Timing of the operation
We advocate closure of VSDs, regardless of the type, the size, or the apparent absence of aortic valve prolapse, when any degree of AI is identified. We also close all subarterial VSDs associated with aortic valve prolapse, even in the absence of AI, because the likelihood of spontaneous VSD closure is low. For asymptomatic, perimembranous VSDs in patients with aortic valve prolapse but without AI or other classical indications for VSD closure, the decision for surgical repair is more controversial; however, we tend to repair these patients also. Certainly, these patients must undergo VSD closure if any degree of AI develops or if they develop any other criteria for VSD closure such as symptoms, enlarging left ventricular end-diastolic dimensions, or evidence of significant pulmonary hypertension. The apparent echocardiographic or angiographic size of the VSD, the P_RV/P_LV ratio, and the PG_LV-RV are not reliable indicators of the true size of the VSD in the presence of aortic valve prolapse. Thus, the true size of the VSD tends to be underestimated, perhaps leading to a false sense of confidence that the VSD is anatomically insignificant and is likely to close spontaneously. The presence of aortic valve prolapse in the absence of AI should alert the clinician to the existence of important hemodynamic forces that, in concert with the underlying VSD, constitutes a significant clinical condition. Surgical repair should be strongly considered.

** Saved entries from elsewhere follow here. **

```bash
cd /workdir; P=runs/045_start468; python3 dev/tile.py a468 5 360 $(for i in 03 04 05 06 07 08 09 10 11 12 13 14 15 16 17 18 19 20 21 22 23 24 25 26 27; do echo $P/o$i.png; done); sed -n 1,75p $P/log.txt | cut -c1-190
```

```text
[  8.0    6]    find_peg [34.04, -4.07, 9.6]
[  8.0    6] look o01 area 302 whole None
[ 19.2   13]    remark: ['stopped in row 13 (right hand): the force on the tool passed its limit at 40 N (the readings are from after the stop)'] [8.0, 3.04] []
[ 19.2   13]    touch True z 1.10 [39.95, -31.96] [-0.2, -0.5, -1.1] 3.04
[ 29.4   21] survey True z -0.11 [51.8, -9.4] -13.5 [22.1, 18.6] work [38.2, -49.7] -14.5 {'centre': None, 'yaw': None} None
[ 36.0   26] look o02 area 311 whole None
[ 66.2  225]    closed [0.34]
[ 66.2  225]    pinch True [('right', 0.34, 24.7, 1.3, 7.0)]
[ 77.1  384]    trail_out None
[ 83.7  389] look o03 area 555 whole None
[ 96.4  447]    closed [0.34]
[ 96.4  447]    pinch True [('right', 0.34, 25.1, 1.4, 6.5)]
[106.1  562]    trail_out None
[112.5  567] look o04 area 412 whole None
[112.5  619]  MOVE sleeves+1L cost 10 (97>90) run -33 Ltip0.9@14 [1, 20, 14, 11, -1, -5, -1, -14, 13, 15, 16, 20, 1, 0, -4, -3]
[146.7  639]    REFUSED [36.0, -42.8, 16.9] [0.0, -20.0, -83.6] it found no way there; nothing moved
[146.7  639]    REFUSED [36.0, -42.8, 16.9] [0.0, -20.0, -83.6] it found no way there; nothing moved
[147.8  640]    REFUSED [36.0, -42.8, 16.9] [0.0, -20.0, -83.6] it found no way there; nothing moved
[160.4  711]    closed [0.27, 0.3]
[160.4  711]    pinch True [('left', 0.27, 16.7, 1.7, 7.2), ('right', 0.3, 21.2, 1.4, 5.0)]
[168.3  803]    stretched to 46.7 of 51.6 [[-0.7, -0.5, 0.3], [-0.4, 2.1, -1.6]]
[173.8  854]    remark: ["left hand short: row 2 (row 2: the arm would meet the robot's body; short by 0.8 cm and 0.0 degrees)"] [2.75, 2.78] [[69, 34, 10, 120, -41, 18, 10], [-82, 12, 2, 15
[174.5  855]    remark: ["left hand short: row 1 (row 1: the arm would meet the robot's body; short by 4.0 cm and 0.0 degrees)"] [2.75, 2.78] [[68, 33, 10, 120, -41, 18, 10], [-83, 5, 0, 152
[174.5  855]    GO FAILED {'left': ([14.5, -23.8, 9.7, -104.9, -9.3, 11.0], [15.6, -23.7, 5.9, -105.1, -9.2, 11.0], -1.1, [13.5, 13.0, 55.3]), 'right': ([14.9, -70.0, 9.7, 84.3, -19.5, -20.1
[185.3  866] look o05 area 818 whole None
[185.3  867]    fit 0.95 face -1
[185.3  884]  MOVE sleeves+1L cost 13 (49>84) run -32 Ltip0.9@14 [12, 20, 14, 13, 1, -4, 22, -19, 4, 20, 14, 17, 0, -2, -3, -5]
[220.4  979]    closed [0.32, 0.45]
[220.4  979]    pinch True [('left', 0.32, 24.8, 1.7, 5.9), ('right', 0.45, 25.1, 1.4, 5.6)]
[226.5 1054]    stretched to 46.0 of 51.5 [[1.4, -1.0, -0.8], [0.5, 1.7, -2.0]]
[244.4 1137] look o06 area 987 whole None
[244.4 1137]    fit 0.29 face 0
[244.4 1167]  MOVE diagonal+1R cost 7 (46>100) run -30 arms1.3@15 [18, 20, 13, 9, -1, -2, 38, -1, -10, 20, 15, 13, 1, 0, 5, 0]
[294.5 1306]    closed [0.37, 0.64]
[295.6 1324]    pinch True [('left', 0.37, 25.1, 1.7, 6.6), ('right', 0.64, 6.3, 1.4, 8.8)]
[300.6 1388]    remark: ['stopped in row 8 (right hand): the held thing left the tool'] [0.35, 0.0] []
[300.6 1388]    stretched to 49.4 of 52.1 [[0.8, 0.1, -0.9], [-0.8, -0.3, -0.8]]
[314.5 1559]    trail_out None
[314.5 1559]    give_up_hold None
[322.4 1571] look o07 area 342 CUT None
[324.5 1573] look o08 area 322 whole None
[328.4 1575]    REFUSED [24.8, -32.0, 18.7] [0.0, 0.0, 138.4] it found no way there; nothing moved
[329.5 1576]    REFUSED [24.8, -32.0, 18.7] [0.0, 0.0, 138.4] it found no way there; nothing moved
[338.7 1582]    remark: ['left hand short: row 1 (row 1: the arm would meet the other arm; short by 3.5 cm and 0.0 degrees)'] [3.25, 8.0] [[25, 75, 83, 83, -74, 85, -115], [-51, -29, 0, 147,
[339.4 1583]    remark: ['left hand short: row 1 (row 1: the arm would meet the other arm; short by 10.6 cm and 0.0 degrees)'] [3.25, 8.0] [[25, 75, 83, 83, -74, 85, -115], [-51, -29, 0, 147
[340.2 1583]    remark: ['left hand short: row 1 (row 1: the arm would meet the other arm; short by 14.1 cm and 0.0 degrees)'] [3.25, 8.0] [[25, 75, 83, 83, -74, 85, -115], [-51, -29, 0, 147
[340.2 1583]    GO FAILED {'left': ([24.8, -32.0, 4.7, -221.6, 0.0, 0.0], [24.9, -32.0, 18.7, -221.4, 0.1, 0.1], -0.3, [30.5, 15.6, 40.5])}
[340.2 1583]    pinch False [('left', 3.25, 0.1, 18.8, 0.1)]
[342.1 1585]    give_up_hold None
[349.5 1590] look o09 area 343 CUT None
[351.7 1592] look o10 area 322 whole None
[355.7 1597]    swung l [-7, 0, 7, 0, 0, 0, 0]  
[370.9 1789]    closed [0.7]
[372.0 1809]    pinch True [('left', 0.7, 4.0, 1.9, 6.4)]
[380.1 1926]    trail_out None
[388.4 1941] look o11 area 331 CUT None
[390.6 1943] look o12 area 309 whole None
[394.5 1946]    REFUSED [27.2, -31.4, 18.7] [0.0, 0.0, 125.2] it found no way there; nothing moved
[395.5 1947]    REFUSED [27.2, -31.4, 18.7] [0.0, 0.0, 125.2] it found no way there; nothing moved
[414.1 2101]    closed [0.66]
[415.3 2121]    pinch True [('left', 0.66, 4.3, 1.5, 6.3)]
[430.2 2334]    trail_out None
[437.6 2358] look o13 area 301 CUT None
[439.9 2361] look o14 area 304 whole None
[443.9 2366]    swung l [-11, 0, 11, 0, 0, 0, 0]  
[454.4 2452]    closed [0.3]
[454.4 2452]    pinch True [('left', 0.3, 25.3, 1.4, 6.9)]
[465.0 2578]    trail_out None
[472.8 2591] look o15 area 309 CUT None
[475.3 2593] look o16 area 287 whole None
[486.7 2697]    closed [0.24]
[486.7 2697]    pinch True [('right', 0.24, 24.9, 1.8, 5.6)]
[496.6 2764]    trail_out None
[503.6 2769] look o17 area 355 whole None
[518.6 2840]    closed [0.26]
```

Surgical repair techniques
Because the AI in VSD-AI syndrome is associated with prolapse of the aortic valve cusp(s) with elongation of the free edge, initial attempts to surgically treat AI were directed toward aortic valve repair. Starr and colleagues [15] were the first, in 1960, to successfully apply aortic valvuloplasty techniques to repair of the VSD-AI syndrome by shortening the free edge of the prolapsed cusp. Spencer and associates [16], in 1962, produced satisfactory aortic valve competence in 2 patients by plicating the free margin of the prolapsing cusp. Plauth and colleagues [2] stressed the importance of accurate measurement of the free edge of the prolapsed cusp, and used an approximating suture in the corpora arantii to make the free margin of prolapsed cusp exactly equal to that of the adjacent normal cusp by plication. Frater [3], in 1967, described a simple technique for comparing the lengths of the free edge of the aortic cusps by suspending the three corpora arantii using a single 6-0 Prolene suture. During this same era, some authors reported unsatisfactory results using aortic valvuloplasty techniques [2,17–19]. These results stimulated a movement toward prosthetic aortic valve replacement rather than repair for the surgical treatment of patients with VSD-AI syndrome [18]. In 1973, Spencer and associates [4] rekindled optimism for aortic valvuloplasty by presenting their successful experience with 20 patients from three different centers. Later in the same year, Trusler and associates [7] reported their experience in 16 children using a technique that combined Frater’s stitch with plication of the elongated portion(s) of the aortic cusp(s) against the aortic wall. Trusler and associates stabilized this repair by reinforcing the adjacent commissure(s) with a hood of fine Dacron. Spencer and associates, in discussing Trusler’s paper, noted that previously reported repair techniques that excluded securing the plicated cusp to the aortic wall and commissural reinforcement produced a more mobile repair site but probably resulted in more repair failures due to instability [20].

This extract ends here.